Canadian Health Labs turned down a request to interview CEO Bill Hennessey and did not respond to questions about its use of lobbyists or how it chose them.

“When CHL is awarded a contract, it is a result of its track record of helping Canadians access quality healthcare by solving staffing shortages,” the company said in a written statement.

The auditor-general is now examining the contracts.

In a statement, government spokesperson Bruce Macfarlane confirmed that O’Brien played a role in “facilitating” contracts, while Macdonald’s lobbying did not lead to new agreements.

Higgs said in March that the contracts were a situation “where it seems like we could have got better value.”

In his registration, Macdonald listed Higgs among the officials that he intended to lobby.

The premier’s spokesperson, Nicolle Carlin, said Higgs never met with Macdonald about CHL and never met with anyone from the company.

Macdonald also listed Health Minister Bruce Fitch, Finance Minister Ernie Steeves, then-local government minister Daniel Allain, as well as Beaulieu, clerk of the executive council Cheryl Hansen and Higgs’s then deputy chief of staff Paul D’Astous.

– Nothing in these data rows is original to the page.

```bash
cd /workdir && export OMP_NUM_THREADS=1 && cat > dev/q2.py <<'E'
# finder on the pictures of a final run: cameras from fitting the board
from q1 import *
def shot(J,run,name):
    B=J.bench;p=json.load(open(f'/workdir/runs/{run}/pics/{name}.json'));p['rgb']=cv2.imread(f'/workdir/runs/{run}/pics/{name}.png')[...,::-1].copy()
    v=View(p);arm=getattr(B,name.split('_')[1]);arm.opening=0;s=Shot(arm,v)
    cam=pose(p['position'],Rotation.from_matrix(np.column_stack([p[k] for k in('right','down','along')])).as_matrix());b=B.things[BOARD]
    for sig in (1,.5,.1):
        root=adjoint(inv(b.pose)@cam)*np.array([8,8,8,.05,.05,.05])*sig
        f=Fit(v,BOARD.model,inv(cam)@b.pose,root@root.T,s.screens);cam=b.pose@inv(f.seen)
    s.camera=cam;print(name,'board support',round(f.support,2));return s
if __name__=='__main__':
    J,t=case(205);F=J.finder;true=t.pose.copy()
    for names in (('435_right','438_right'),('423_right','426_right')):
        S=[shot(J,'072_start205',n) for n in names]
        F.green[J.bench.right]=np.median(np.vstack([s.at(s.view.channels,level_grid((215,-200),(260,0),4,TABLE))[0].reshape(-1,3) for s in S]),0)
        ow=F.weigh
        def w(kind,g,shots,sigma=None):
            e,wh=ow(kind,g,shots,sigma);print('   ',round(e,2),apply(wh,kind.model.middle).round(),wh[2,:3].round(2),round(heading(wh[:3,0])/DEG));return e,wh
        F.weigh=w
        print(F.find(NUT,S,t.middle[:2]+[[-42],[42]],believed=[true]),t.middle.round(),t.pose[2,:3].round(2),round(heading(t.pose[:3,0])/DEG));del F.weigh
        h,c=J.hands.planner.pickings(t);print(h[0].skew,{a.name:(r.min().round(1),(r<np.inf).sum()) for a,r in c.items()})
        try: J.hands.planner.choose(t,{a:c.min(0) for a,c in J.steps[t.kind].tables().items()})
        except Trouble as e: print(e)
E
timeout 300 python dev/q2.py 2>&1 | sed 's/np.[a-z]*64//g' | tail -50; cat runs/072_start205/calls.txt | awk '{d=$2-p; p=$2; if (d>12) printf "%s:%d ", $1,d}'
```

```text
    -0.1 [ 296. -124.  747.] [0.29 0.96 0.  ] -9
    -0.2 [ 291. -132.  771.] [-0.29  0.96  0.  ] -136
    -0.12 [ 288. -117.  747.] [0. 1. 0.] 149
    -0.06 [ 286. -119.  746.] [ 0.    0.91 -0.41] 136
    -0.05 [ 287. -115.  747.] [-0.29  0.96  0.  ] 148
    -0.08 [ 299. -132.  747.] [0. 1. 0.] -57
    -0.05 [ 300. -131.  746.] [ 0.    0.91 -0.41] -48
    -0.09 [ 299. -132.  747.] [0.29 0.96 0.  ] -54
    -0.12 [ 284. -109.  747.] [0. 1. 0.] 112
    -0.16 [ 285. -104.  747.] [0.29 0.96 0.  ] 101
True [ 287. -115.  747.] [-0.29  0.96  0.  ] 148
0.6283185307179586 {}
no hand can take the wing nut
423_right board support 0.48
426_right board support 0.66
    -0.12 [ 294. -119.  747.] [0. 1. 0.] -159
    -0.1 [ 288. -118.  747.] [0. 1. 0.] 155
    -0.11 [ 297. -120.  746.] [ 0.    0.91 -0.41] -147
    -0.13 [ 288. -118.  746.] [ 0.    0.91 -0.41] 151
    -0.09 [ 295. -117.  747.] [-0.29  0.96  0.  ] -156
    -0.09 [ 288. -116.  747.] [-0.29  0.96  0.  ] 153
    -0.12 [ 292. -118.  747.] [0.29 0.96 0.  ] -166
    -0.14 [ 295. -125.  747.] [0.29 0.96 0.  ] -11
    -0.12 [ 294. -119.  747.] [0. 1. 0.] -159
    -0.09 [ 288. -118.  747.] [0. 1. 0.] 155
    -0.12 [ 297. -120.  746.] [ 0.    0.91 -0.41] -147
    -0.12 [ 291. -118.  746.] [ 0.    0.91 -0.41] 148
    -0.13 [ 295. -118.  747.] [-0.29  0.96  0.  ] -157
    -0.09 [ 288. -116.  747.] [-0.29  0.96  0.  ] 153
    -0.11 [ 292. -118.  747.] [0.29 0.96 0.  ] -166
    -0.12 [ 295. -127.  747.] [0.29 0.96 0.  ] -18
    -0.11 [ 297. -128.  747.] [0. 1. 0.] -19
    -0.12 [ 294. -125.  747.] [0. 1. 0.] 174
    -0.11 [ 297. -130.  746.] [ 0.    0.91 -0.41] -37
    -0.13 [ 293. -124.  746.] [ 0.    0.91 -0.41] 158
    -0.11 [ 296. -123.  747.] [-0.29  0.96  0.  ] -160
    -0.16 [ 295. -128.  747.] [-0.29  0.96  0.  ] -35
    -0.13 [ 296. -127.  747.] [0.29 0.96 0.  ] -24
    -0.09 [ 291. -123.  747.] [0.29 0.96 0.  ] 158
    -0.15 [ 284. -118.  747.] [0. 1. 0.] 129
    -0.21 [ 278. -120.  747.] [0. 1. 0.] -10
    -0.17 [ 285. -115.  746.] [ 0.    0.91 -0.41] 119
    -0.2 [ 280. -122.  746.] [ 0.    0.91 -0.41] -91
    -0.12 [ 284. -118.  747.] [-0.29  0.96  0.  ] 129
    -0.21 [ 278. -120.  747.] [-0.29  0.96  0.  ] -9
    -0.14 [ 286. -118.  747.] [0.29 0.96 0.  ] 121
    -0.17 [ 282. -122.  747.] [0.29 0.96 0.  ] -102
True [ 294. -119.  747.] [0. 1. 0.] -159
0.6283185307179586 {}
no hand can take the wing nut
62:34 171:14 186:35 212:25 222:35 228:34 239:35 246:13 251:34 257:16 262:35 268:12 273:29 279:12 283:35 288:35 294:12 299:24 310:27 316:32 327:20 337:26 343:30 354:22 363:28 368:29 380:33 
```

Macdonald was a PC MLA from 2010 to 2018, serving with Higgs and Fitch. 

No law against it

There is no law against a former politician lobbying former colleagues on behalf of clients, as long as they observe a 12-month “cooling off” period after leaving office and register publicly. 

The website for his lobbying company, Waterloo Strategies, includes a photo of him with Higgs, PC MLA Jeff Carr, former MLA Jody Carr and two other people. 

Macdonald has hosted at least two PC Party fundraising events for Higgs at his Fredericton home and donated a total of $1,680 to the provincial party from 2021 to 2023.

He was nominated as the Conservative Party of Canada candidate for Fredericton earlier this year.

In March, federal Conservative Leader Pierre Poilievre called corporate lobbyists “utterly useless,” but CBC News recently revealed that dozens of federally registered lobbyists attended fundraisers with him.

O’Brien and Durnford did not earn commissions on the value of the contracts signed by Canadian Health Labs.

They also represented the company in Newfoundland and Labrador, where the firm signed several contracts with health authorities.